When I was in the fairy tale and miserable and Oliver came to check on us, I instinctively told him things were great, even though they weren’t. It was Frump who said, afterward, that we all hide things to make the people we love happy.
So I forced a smile onto my face, a square peg in a round hole, a shoe two sizes too small.
I told her we’d better start working on her bucket list.
When I was five, my mother and I went apple picking on Cape Cod. It was September, and the farm had a corn maze. The air smelled like cider and fresh-baked donuts, and families were dotted throughout the orchard, collecting apples in canvas sacks. It was sunny and cold all at once, and the sky was so blue it looked like a movie backdrop. A shaggy horse pulled a wagon to the parts of the orchard where the trees hadn’t been picked over yet. My mom and I walked as far as we could, to the edge of the field, where a bored teenager took our money to let us into the maze.
The stalks were taller than me. I ran down the straight edge of the corridor, high-fiving the fronds like they were my adoring fans. My mom chased after me, careful to make sure I didn’t get too far ahead.
It was dusty and dry, and after about fifteen minutes my eyes and my throat began to itch. My mother scooped me up and put me on her shoulders so I could be her periscope, but even with that vantage point we weren’t tall enough. I was pretty sure we were going in circles.
After a while the sun lit the tips of the cornstalks, as if they were candles. I was hungry and tired, deadweight in my mother’s arms. Edgar, she said, desperate times call for desperate measures.
Instead of turning at the next fork in the maze, my mother kicked at the stalks with her boots, creating a small passage. Like ghosts, we began to walk through the walls. Finally we got spit out on the far edge of the farmland, in a field we had never seen before. It was like someone had pulled the rip cord, and night floated down over us.

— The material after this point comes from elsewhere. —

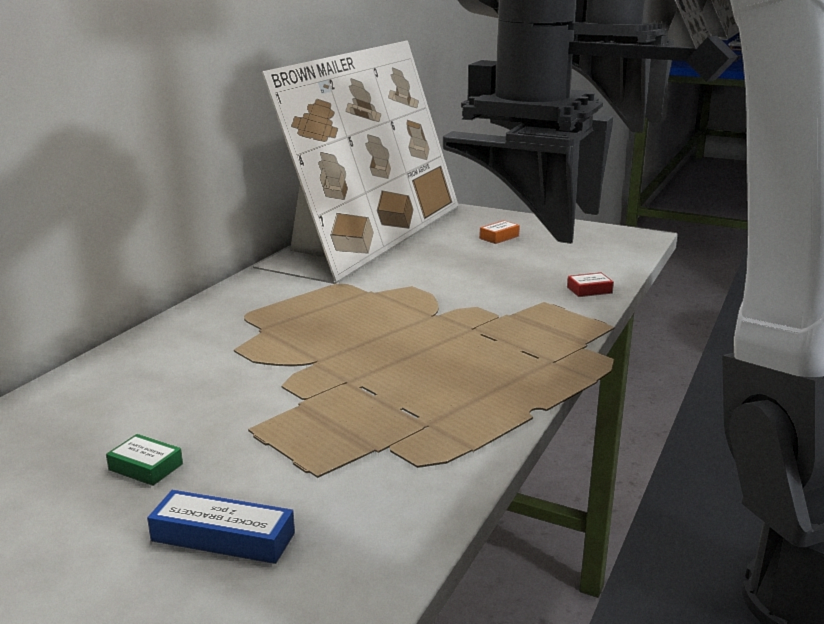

“Where are we?” I asked. Everything looked unfamiliar, and I was starting to get that weird feeling in my stomach that came when I was scared.
My mother took my hand. Let’s find out, she said, and just like that, I wasn’t afraid. I was on an adventure.
Jules is right.
My mother is going to die if she stays here.
But what if she didn’t have to?
Given the number of times characters have traded places with ordinary people, there’s got to be a way. And no one would know that way better than the author of the fairy tale. But that means coming clean with my mother and explaining everything that’s happened.
When my mother’s eyes open, they are foggy for a moment, and then they fix on me.
“How are you feeling?” I ask.
She doesn’t answer; she just nods.
“Mom, there’s something I have to talk to you about. And it’s going to be hard for you to believe, so I have witnesses.” I motion for Delilah and Jules to come inside. Delilah is cradling the book in her arms. “You know Delilah already, and this is her best friend, Jules.”
They step into the room gently, as if the floor is made of lava. “Jules, hello. And, Delilah,” my mother says. “It’s good to see you.”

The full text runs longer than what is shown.